David Shaw, above, made a quick impression as a freshman on Maryland left tackle Michael Dunn. “I was just so surprised by his strength,” Dunn said. “I knew then that he could be a really good player.” (Toni L. Sandys/The Washington Post)
He also learned how to train on the isolated plot of land, although it was often elementary and crude. The family’s home was heated at the time by 50-pound bags of coal, which also provided a shoulder weight for Shaw during his summer running drills around the hills of the property. The most difficult exercises began as he became a serious Division I prospect at Spring Grove High, where he played on the team while home schooling. Shaw’s father would tie a 100-pound bag of grain to a rope swing and throw it at his son as he exploded out of his stance time and time again. His brothers would come home from college and put him through the same workouts they went through at Penn State.
By the time Shaw arrived at Maryland, he had surprised a number of his teammates not just with his background but with his brute strength.
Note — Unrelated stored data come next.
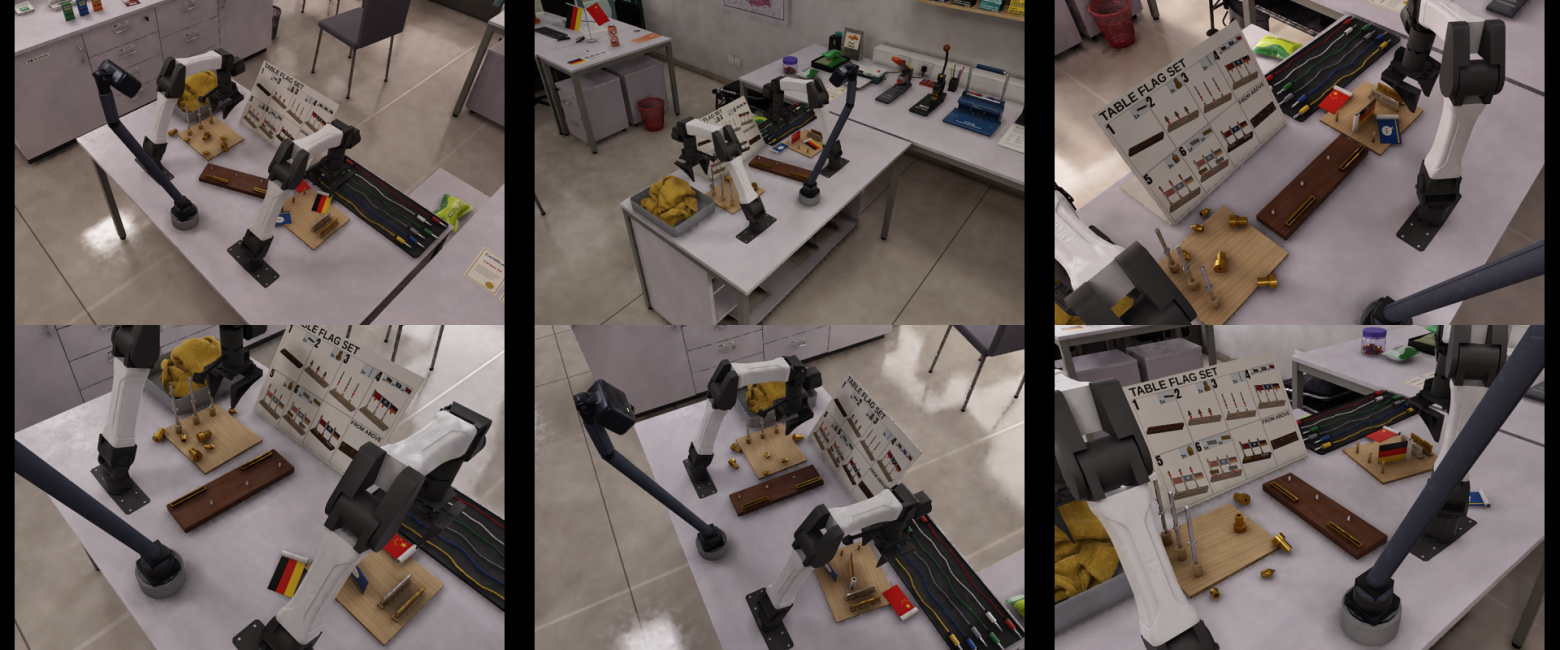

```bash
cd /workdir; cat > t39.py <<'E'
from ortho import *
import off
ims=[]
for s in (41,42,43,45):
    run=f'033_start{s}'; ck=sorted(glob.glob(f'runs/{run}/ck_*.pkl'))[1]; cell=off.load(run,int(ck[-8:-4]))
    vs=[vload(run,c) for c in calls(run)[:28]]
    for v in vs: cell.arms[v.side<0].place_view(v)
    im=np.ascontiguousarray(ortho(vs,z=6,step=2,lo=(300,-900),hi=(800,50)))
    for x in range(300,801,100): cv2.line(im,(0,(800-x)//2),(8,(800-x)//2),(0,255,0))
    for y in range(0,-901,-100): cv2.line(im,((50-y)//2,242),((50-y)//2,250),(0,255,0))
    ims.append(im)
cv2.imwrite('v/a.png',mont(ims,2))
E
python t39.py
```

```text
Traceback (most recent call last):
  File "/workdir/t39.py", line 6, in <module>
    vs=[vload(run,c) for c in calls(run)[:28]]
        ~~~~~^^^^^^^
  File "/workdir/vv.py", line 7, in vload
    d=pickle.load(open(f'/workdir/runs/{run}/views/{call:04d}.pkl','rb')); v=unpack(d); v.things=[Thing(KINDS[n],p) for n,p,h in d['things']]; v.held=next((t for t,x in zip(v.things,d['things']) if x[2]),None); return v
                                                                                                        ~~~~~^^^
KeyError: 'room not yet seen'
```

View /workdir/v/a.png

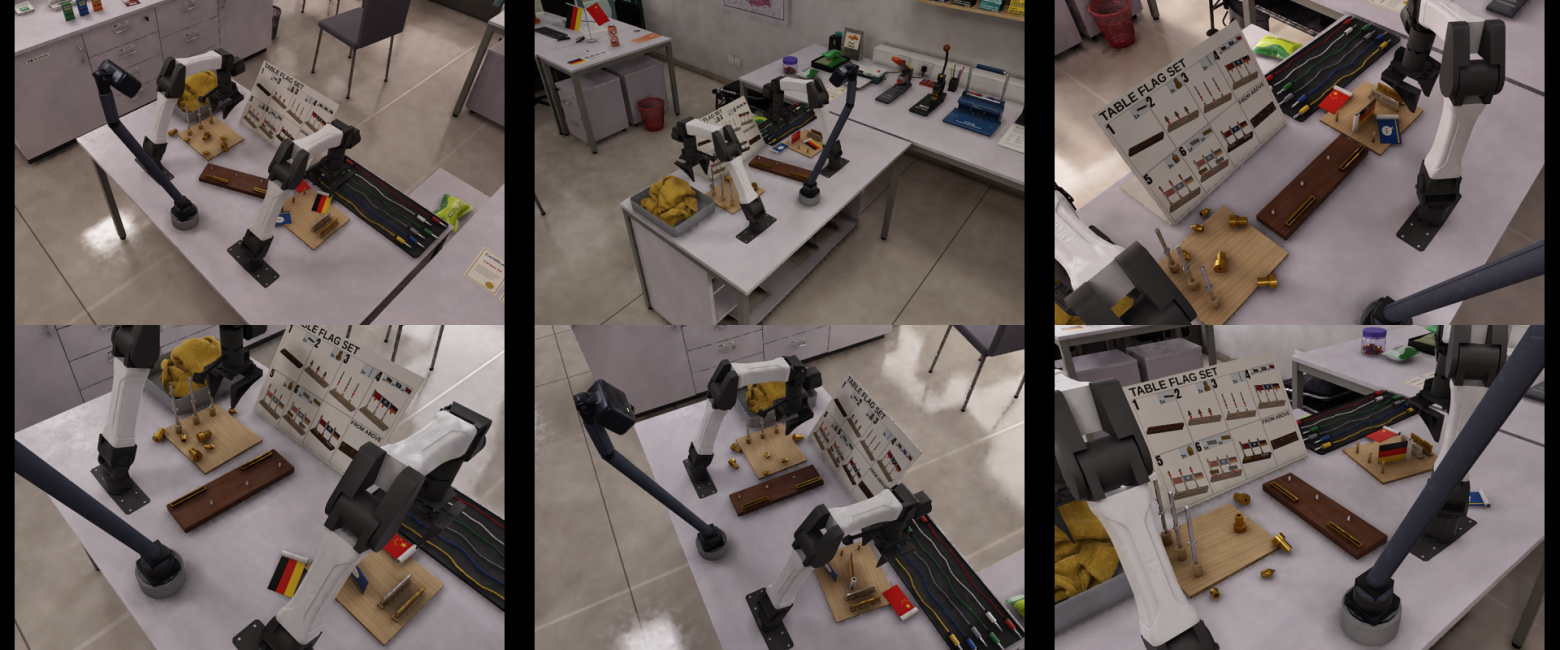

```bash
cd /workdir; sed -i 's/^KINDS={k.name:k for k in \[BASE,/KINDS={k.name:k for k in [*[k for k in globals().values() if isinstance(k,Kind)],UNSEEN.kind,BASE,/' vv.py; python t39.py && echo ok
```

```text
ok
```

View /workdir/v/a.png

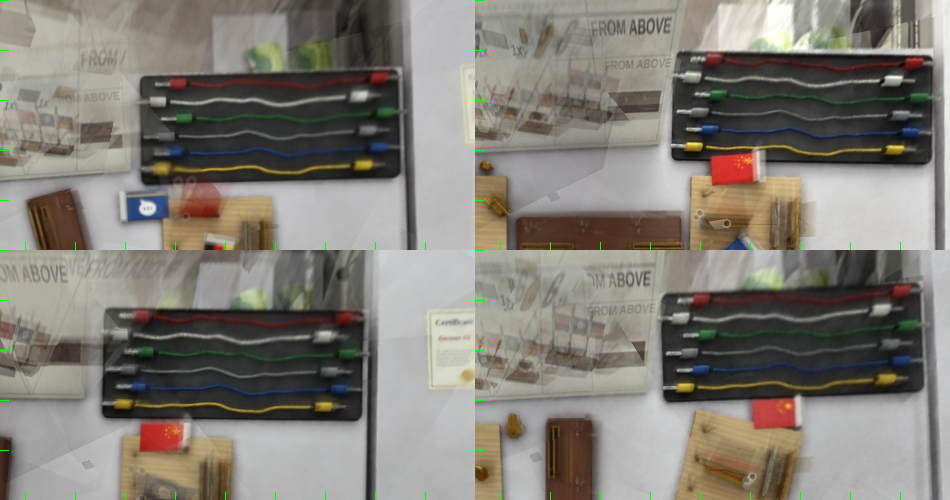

One example came when he was a true freshman and facing 6-5, 312-pound left tackle Michael Dunn in a midseason practice in 2014. Dunn thought it would be a chance to coast for a play, but Shaw stunned him with a bull rush that knocked Dunn back onto his heels.
“I was just so surprised by his strength,” Dunn said. “I knew then that he could be a really good player.”
Shaw is just hoping to put together a full season as a junior. He played in seven games before suffering a season-ending knee injury during his freshman year and he only lasted four games last season because of an elbow injury.
The transition from home schooling to college was challenging, and some of Shaw’s teammates would look at him strange when he woke up around 8 each weekend morning as a freshman. Dunn said he has noticed that Shaw “has his morals that he abides by.” He is quiet by nature and is unafraid to get away from the scene in College Park and return to his roots as often as he can.
Shaw carries the look of a traditional farmer with his burly build, long blond hair and thick beard, and he certainly wasn’t afraid to get his hands dirty with red wigglers with his father in July.
Those were moments he sometimes missed while he was rehabbing his injuries over the past two years. After working together one Saturday morning in July, Shaw and his father drove a few miles into Spring Grove to have breakfast at Papertown, a well-known dairy bar. After eating a heap of eggs and thick pancakes — maintaining his weight when he returns to the worm farm is not a problem — David stopped to glance at one of the trophies displayed in the restaurant. It was a photo of his brothers standing with former Penn State coach Joe Paterno. He has watched both join the family business in the years after football, and even though he is still undecided about joining Uncle Jim’s Worm Farm full-time after college, he will always be a part of it wherever he ends up.
“It’s definitely there. I’m trying to pursue football as far as it can go,” Shaw said. “But if it happens, it’s an option.”